- Location of Black Eagle, Montana
- Coordinates: 47°31′42″N 111°15′52″W﻿ / ﻿47.52833°N 111.26444°W
- Country: United States
- State: Montana
- County: Cascade

Area
- • Total: 1.73 sq mi (4.48 km^{2})
- • Land: 1.54 sq mi (3.99 km^{2})
- • Water: 0.19 sq mi (0.49 km^{2})
- Elevation: 3,471 ft (1,058 m)

Population (2020)
- • Total: 949
- • Density: 615.7/sq mi (237.71/km^{2})
- Time zone: UTC-7 (Mountain (MST))
- • Summer (DST): UTC-6 (MDT)
- ZIP code: 59414
- Area code: 406
- FIPS code: 30-07150
- GNIS feature ID: 2407855

= Black Eagle, Montana =

Black Eagle is a census-designated place (CDP) in Cascade County, Montana, United States. As of the 2020 census, Black Eagle had a population of 949. It is a suburb of Great Falls.
==History==
With early activity from smelters and refineries, Black Eagle was first called "Little Chicago". This was a reference to the industrialized nature of the town. When the post office was established in 1917, the name of the town officially became Black Eagle. It was named for the Black Eagle Falls on the Missouri River, which were named by Capt. Meriwether Lewis.

Construction of the Boston & Montana smelter, which formed the town's skyline, began in 1891. It was demolished on September 18, 1982.

==Geography==
Black Eagle is located near Giant Springs State Park.

According to the United States Census Bureau, the CDP has a total area of 1.7 sqmi, of which 1.5 sqmi is land and 0.1 sqmi (8.33%) is water.

==Demographics==

As of the census of 2000, there were 914 people, 418 households, and 237 families residing in the CDP. The population density was 590.3 PD/sqmi. There were 458 housing units at an average density of 295.8 /sqmi. The racial makeup of the CDP was 88.07% White, 0.55% African American, 7.66% Native American, 0.22% Asian, 0.55% from other races, and 2.95% from two or more races. Hispanic or Latino of any race were 2.52% of the population.
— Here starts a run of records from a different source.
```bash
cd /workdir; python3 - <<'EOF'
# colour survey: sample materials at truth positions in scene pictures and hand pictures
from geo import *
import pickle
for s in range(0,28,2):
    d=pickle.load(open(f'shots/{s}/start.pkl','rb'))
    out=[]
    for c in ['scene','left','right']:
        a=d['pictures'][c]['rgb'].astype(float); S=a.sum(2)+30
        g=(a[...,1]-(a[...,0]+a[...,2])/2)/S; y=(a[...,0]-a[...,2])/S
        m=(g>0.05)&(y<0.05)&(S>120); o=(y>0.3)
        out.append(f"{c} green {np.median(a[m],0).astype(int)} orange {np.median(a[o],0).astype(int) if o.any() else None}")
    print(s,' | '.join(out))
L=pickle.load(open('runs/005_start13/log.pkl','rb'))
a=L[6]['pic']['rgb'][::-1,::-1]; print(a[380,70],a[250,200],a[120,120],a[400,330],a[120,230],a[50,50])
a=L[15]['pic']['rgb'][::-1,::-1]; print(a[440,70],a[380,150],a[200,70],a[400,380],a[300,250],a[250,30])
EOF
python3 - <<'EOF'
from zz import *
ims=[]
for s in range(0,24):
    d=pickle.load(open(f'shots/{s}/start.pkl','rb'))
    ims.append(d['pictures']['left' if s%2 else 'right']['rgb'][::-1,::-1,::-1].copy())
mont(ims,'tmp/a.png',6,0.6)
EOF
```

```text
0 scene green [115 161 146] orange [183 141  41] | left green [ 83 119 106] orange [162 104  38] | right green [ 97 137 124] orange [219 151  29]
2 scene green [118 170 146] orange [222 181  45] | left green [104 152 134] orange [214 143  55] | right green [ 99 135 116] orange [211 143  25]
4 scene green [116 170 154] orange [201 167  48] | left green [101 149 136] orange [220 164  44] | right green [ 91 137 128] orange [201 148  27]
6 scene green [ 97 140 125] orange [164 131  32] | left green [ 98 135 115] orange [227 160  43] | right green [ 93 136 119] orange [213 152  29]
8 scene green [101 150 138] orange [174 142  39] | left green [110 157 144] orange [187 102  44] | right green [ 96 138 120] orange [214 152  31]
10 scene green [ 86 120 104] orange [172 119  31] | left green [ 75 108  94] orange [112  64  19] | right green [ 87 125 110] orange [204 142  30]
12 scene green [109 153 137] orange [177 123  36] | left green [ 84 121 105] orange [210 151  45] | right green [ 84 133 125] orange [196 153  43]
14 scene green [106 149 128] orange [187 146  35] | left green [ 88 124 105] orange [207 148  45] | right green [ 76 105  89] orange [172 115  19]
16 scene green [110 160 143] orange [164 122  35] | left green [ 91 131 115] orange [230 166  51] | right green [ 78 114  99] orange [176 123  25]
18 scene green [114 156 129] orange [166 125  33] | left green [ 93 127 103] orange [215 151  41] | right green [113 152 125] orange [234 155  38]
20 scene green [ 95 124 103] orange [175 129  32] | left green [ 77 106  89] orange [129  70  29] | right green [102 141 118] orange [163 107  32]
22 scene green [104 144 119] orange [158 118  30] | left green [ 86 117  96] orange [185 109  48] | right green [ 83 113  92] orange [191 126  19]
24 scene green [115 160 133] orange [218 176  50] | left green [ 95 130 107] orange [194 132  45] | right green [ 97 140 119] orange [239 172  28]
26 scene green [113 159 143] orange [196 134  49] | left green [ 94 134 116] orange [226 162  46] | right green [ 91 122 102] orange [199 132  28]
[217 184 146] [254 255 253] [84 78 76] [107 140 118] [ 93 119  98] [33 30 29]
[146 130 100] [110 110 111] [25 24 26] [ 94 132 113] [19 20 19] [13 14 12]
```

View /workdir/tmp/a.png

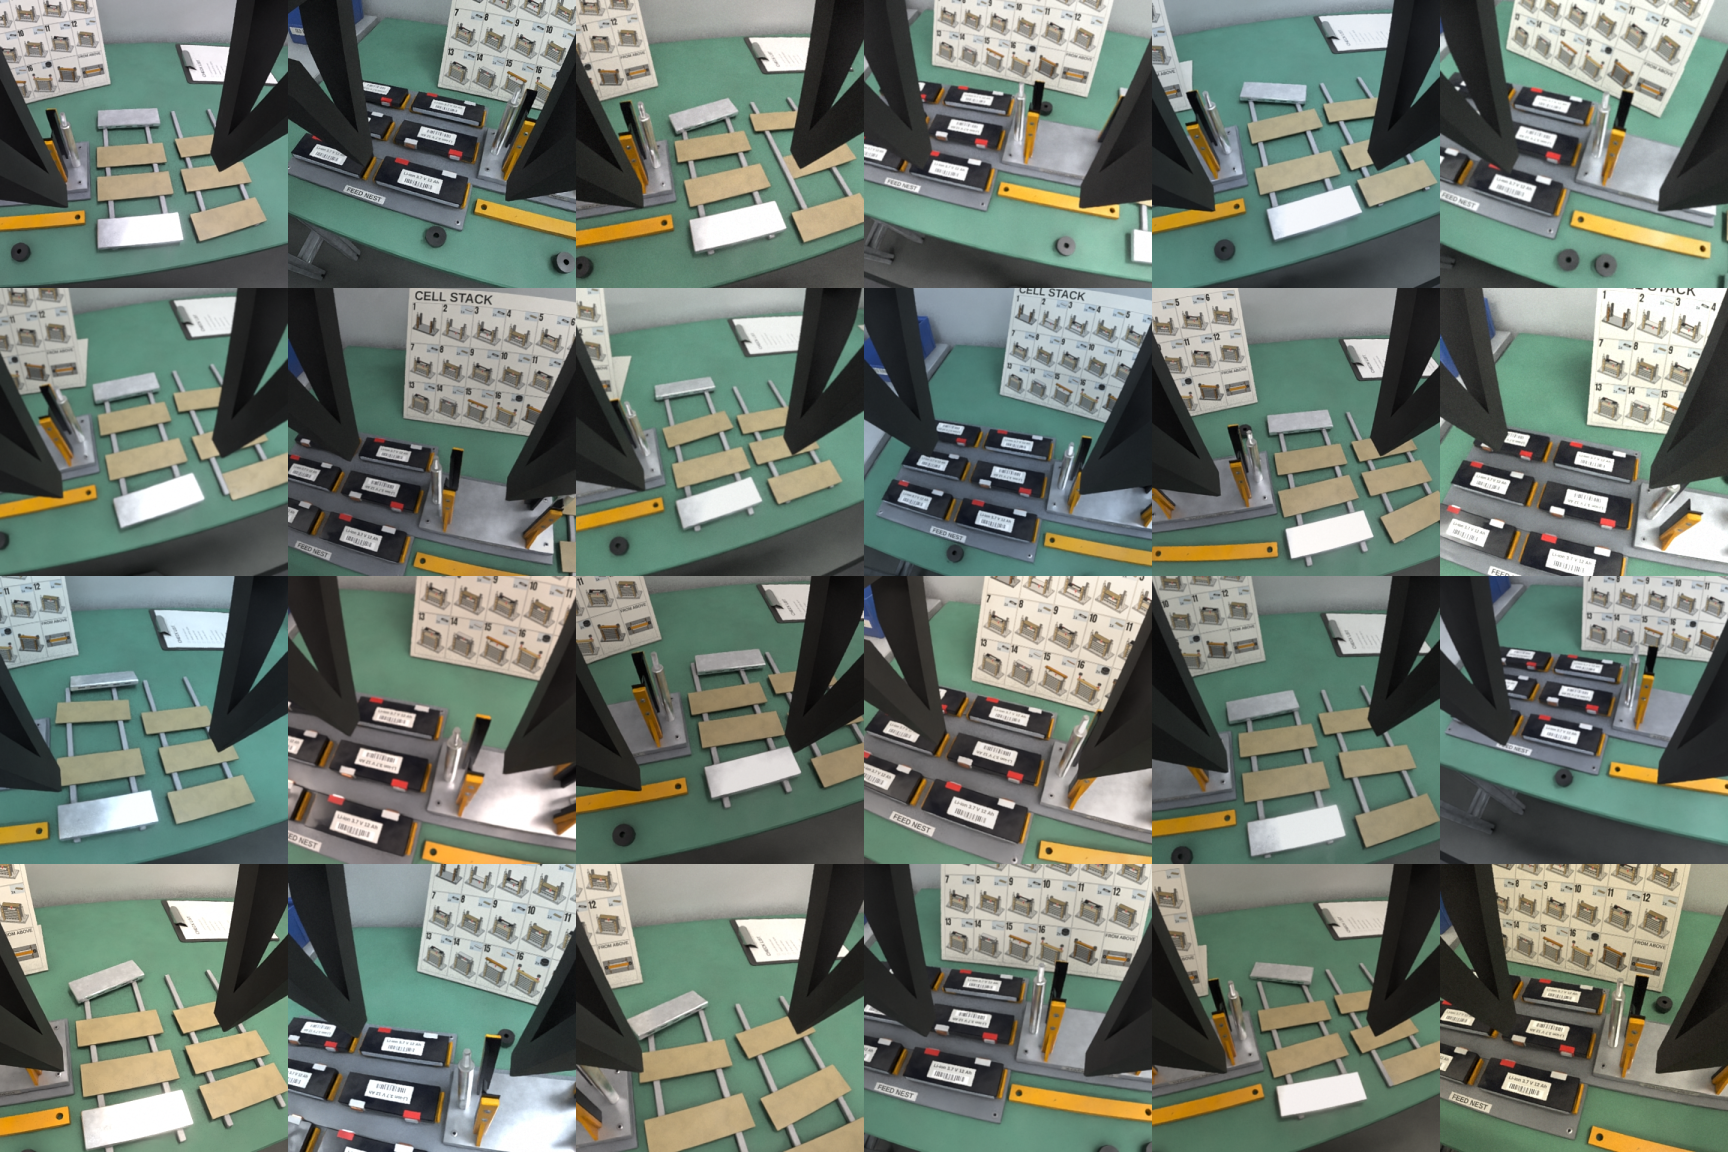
There were 418 households, out of which 24.4% had children under the age of 18 living with them, 38.8% were married couples living together, 12.0% had a female householder with no husband present, and 43.1% were non-families. 38.3% of all households were made up of individuals, and 11.7% had someone living alone who was 65 years of age or older. The average household size was 2.19, and the average family size was 2.86.

In the CDP, the population was spread out, with 23.9% under the age of 18, 8.6% from 18 to 24, 29.1% from 25 to 44, 24.8% from 45 to 64, and 13.6% who were 65 years of age or older. The median age was 38 years. For every 100 females, there were 105.4 males. For every 100 females age 18 and over, there were 104.7 males.

The median income for a household in the CDP was $23,529, and the median income for a family was $31,771. Males had a median income of $26,250 versus $17,321 for females. The per capita income for the CDP was $18,269. About 8.1% of families and 11.1% of the population were below the poverty line, including 10.1% of those under age 18 and 3.8% of those age 65 or over.

Historical population
| Census | Pop. | Note | %± |
| 2020 | 949 |  | — |
U.S. Decennial Census

==Climate==
According to the Köppen Climate Classification system, Black Eagle has a semi-arid climate, abbreviated "BSk" on climate maps.